Pierre’s (and Greece’s) moment, the blue nerves and the prayers for the farmers, Giuseppe is ready, a new golden deal is coming for EpsilonNet

The Athens Stock Exchange may still be about 60 points below its yearly highs, but it has returned to record territory, as five listed companies reached prices not seen in years—and in some cases, nearly two decades. Aktor crossed the milestone of €8, marking the best performance among large-cap stocks in Friday’s session.

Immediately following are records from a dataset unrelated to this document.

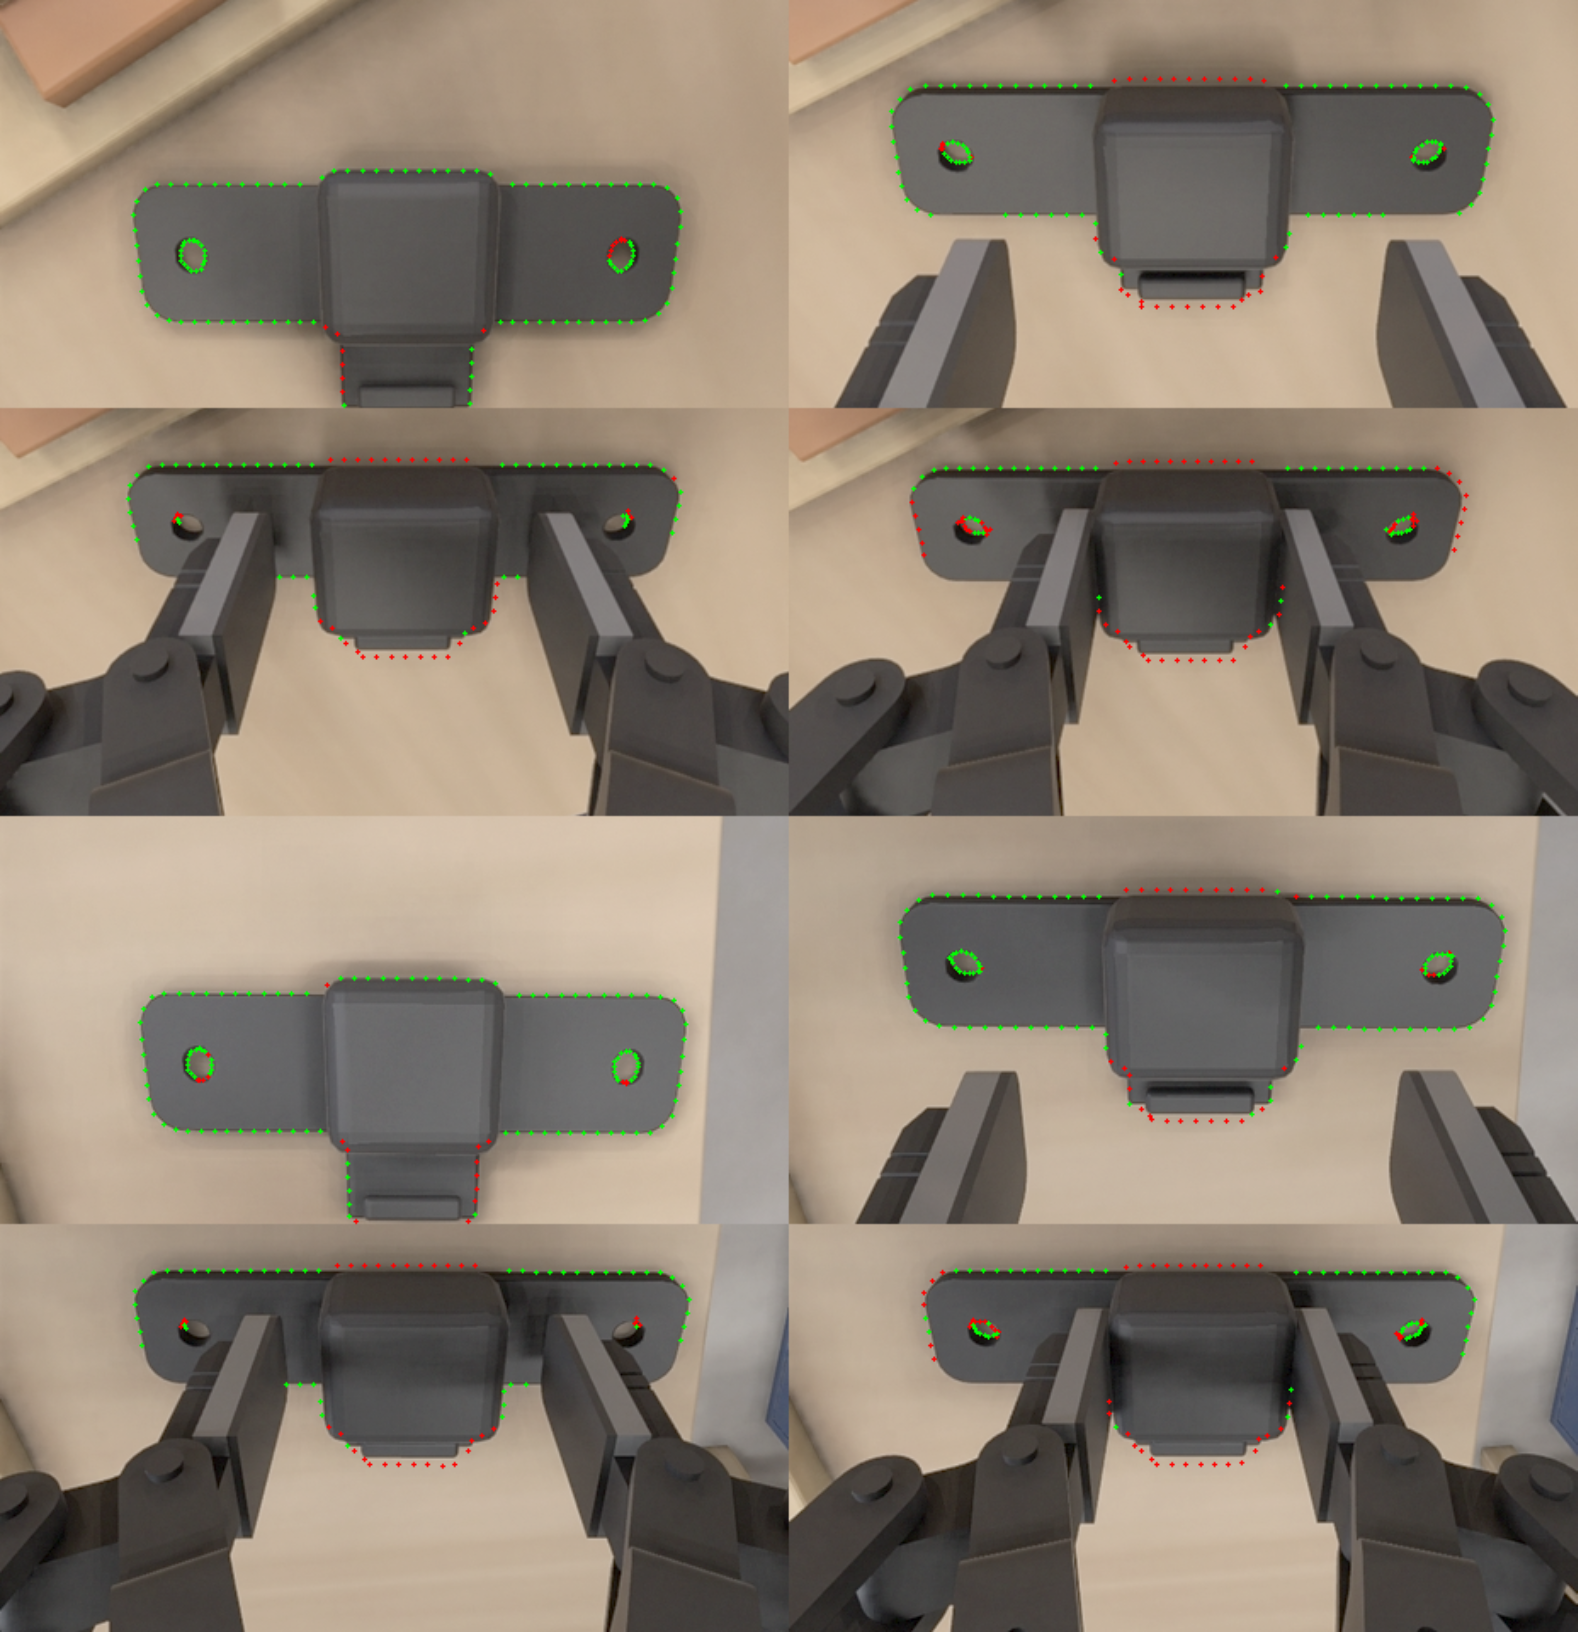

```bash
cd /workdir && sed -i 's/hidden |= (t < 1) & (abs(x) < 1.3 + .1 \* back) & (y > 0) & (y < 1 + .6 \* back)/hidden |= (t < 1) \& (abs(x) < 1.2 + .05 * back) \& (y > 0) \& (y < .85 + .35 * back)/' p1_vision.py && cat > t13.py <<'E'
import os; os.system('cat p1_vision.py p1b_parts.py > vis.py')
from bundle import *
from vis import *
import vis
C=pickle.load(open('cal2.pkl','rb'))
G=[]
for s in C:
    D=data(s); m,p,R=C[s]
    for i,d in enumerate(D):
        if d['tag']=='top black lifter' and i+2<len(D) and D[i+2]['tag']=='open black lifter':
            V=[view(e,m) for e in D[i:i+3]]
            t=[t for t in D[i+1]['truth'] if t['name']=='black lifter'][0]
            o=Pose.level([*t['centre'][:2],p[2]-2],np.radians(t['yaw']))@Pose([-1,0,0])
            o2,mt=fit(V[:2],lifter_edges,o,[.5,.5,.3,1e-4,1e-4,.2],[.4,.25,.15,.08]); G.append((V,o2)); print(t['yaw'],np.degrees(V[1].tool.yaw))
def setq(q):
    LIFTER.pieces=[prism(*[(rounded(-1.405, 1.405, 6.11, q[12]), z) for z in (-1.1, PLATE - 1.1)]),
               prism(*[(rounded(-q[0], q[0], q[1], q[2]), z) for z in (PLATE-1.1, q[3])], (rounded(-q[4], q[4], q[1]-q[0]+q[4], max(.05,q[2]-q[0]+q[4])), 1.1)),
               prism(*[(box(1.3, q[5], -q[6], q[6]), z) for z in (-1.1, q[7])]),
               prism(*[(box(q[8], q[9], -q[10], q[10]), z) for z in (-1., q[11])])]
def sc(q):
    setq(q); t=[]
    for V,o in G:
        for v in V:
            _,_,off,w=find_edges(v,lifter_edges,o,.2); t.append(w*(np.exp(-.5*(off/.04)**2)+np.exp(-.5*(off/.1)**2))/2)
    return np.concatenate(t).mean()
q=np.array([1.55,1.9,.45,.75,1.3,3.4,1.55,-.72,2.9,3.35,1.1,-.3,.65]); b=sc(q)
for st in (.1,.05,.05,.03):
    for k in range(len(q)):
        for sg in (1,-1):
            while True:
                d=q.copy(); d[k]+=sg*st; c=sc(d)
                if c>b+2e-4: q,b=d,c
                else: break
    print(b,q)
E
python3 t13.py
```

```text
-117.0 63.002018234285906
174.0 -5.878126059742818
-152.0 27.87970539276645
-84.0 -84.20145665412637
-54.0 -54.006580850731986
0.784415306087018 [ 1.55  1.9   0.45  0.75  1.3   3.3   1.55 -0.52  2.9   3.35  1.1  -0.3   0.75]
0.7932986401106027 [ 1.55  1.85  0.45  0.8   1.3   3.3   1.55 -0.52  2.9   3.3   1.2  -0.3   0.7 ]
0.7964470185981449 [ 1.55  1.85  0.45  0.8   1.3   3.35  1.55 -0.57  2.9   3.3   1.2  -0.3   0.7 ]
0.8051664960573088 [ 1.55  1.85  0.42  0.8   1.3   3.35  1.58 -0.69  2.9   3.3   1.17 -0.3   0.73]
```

In fact, it closed at its highest level in the last 18 years, specifically since November 6, 2007, when the stock had closed at €8.01. Credia Bank logged its fourth consecutive gain and its third straight session of strong returns, climbing to the €1.60 threshold for the first time since last November’s capital increase. At the same time, the bank’s market capitalization now exceeds €2.5 billion, ranking it 17th among ASE-listed companies by capitalization. Viohalco is also on a record trajectory, matching its yearly high of €6.77. The next big target is €7, a price not reached since late August 2023. Cenergy Holdings came within a breath of its all-time high of €11.3. In fact, during the session it briefly broke that barrier, hitting €11.34 at the day’s peak. ElvalHalcor is heading toward €3 for the first time in 17 years. After a five-day rally, it has risen from €2.55 to €2.86—a price last seen in January 2008.

Trump’s war with healthcare stocks

While U.S. automakers—led by Elon Musk’s Tesla—are eagerly awaiting announcements of interest rate cuts (as reflected in the upward movement of their shares on Wall Street), another sector of the American economy is experiencing major turmoil. Healthcare stocks were hit by reports (with data) that the Trump administration plans to link the deaths of 25 children to Covid-19 vaccines. Moderna’s stock fell -7.4% on Friday, while Pfizer dropped -3.9%. So far this year, healthcare stocks have posted the worst performance in the S&P 500 Index. These recent reports are being interpreted as confirmation of the Trump administration’s intention to step up its anti-vaccine campaign. Significant price declines were also seen in shares of other vaccine makers, such as BioNTech and Novavax.